Our son is coming home soon, but one day late from college due to the dense fog that is blanketing San Diego. 1.8 million other travelers were also affected. Our daughter officially started her SAT studying and trying to hit that magic number which is honestly just a number. And I’m still a pediatrician and so happy to practice, and it’s very much because we founded San Diego Pediatricians for Clean Air. Trying to save the world, sometimes you inadvertently save yourself. Happy Holidays/Happy New Years to everyone and sending you social media hugs which from this pediatrician are very much real.

Speech tournament.

December 13, 2024

by Dr. Plastic Picker

My memories of my journey through climate and health and environmental health advocacy is intertwined with trying to spend more time with our daughter. Yesterday was the rare afternoon I had off with her. The previous afternoons I was at a podcast interview at the Conrad Prebys talking about the Tijuana Sewage Crisis. And the other afternoon I was working, and the other afternoon/evening I was on a panel discussion on social justice and environmental health advocacy at UCSD School of Medicine. The previous week I was very sick with likely rotavirus. So it is important to emphasize that yesterday afternoon was my rare afternoon I had to spend with her.

I had picked her up on time after school and she had a good day at school. She was brimming with those little stories that need to be heard. The quizzes that went well, those assignments that did not. The friends that noticed her eyelashes, and the boys that notice too much. And the exciting little tidbits of news and gossip about junior and seniors that she wants to share with me. Who is applying where early decision? Who is going out with who, and what kind of dates would be fun to have? Showing me her sketches for her next project. Sharing bits and pieces of back and forth about family. She always wants to hear about my work gossip and going-ons.

But yesterday during what was mostly a happy afternoon driving down our usual route, with a quick detour to buy a birthday gift and get a snack and a quick walk at Hazard Center – became this overwhelming sense of doom and foreboding because I needed to call into Irvine City Council meeting as there was a surprise last minute meeting called as the new Irvine City Council was trying to pull Irvine from OC Power Authority. In the end the city council meeting and making comments took 5 hours. During those 5 hours, we finished our walk and our snack. We finished buying presents for her friend’s birthday and two secret santa gifts for my work friends. We even picked up dry cleaning. We got home, and I was able to make a relatively health dinner and I finished my virtual testimony after waiting 3 hours. I even finished all my charts and did lab results and charting while listening in on the meeting.

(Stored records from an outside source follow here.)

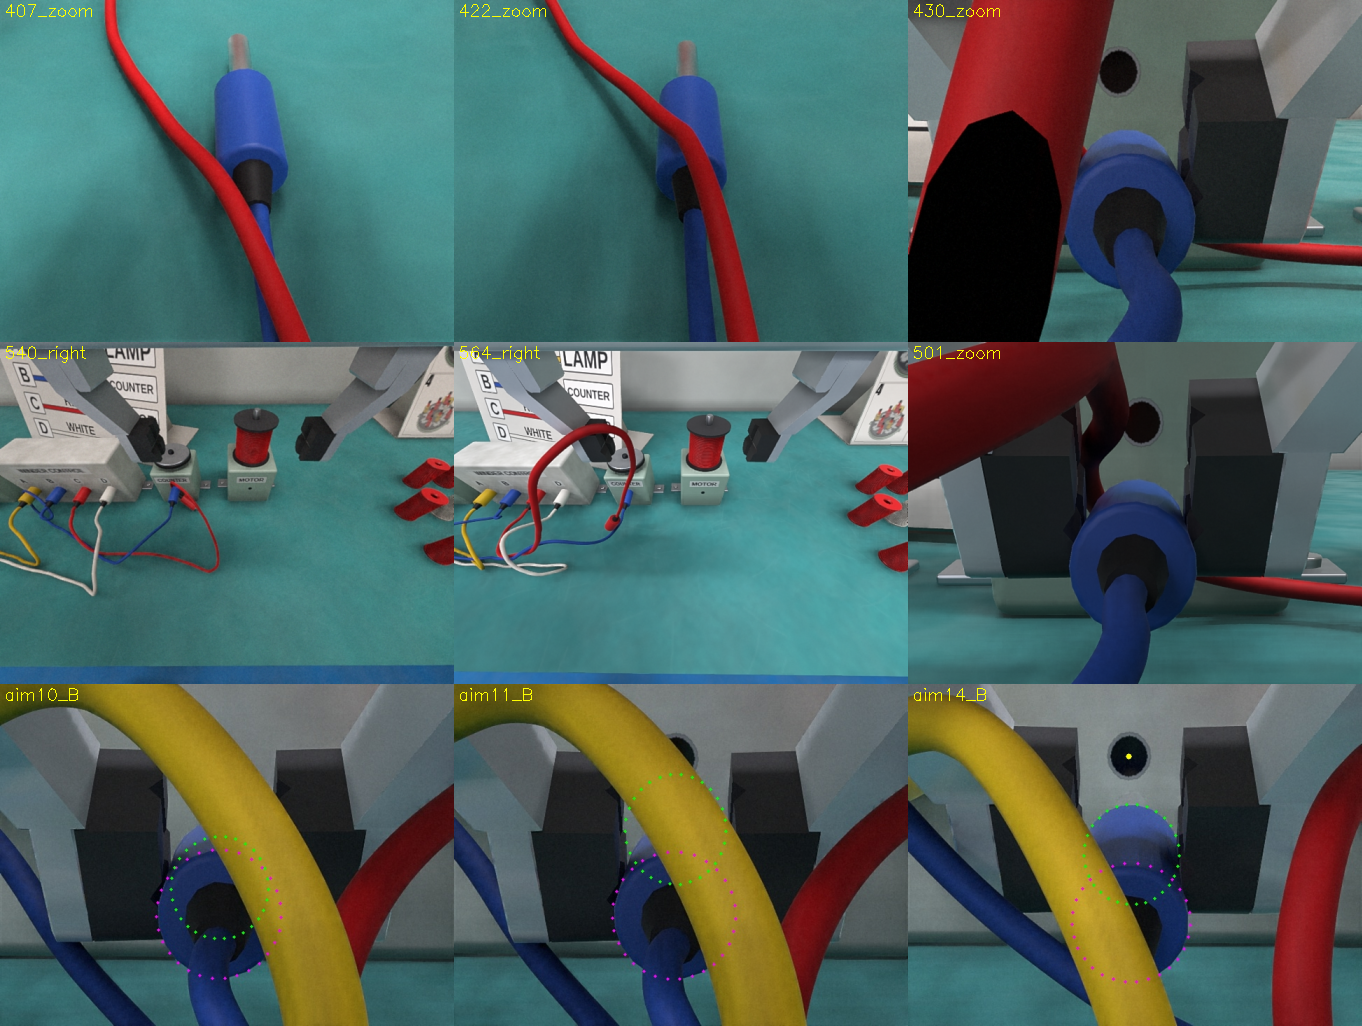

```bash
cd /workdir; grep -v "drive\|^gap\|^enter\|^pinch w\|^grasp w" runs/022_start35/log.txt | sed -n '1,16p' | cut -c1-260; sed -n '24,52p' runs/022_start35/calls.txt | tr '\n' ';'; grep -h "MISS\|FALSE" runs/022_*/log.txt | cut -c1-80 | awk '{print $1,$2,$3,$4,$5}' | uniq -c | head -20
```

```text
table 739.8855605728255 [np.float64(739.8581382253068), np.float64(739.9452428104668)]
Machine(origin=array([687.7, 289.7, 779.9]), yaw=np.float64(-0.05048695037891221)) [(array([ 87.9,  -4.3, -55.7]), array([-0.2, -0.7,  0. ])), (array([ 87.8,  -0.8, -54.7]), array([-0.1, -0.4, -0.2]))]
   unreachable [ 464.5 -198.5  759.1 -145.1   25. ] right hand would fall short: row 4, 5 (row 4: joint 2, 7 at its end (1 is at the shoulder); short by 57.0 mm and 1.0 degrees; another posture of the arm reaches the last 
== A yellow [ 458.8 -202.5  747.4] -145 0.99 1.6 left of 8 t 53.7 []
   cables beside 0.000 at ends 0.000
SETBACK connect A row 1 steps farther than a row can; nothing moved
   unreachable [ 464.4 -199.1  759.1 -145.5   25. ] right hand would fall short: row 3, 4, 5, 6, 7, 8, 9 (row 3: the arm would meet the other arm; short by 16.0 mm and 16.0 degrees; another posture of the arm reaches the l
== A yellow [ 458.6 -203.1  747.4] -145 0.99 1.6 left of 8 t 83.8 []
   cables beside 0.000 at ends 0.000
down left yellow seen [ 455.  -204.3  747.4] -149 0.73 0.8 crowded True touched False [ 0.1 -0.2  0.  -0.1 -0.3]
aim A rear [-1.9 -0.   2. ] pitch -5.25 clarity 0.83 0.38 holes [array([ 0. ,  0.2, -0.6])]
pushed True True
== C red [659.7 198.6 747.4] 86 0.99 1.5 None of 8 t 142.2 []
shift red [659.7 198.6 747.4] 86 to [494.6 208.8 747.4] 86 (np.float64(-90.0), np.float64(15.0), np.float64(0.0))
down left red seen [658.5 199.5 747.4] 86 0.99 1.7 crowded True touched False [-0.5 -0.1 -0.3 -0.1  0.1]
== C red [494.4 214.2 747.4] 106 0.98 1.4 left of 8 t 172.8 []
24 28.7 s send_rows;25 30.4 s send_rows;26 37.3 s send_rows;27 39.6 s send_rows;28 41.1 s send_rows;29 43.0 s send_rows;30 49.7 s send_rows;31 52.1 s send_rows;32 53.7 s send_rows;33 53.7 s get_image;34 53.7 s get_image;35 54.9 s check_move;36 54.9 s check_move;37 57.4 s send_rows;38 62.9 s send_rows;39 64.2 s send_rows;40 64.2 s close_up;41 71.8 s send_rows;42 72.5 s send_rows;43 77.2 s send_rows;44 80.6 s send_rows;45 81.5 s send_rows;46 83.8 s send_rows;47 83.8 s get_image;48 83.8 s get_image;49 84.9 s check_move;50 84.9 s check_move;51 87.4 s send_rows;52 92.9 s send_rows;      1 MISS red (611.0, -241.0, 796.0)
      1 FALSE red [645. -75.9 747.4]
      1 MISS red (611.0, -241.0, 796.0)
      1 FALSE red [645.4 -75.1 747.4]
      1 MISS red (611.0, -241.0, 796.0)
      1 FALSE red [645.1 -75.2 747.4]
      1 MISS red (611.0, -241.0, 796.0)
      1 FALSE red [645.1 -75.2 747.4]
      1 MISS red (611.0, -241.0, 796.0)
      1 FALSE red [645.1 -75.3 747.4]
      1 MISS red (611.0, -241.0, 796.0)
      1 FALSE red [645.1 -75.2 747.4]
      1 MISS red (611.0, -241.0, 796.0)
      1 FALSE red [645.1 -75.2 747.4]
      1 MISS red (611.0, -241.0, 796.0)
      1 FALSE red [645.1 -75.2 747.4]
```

But what I want to tell Mayor Larry and who I will remember, a fellow Vietnamese-American, Councilmember James Mai – is that you completely ruined my afternoon with my daughter. You ruined what should have been a happy rare free afternoon and evening, because you successfully tried to start the process of removing Irvine City from OC Power Authority. Your focus and complete meanness and negative energy and negativity, and your complete inability to listen to the overwhelming community comments/support of OCPA was disheartening. And yes I remember especially every single Vietnamese-American individual in that council chamber room that voted and worked AGAINST CHILDREN and AGAINST CLIMATE. I identify with you. I see your faces and your names, and I feel akin to you. And that hurt the most. I hope I never meet any of you socially and you never ask for my help. I’ll probably help if it’s the right thing to do, but I’ll always remember when YOU DID THE WRONG THING and I never have to like you.

This is my emotional journey as a climate and health physician and as a mother. Mostly yesterday was a wonderful day, but it was also a godawfully bad day and I can’t believe there were Vietnamese-American politicians involved with this. You are not part of my tribe anymore because you have caused harm to all children including Vietnamese ones.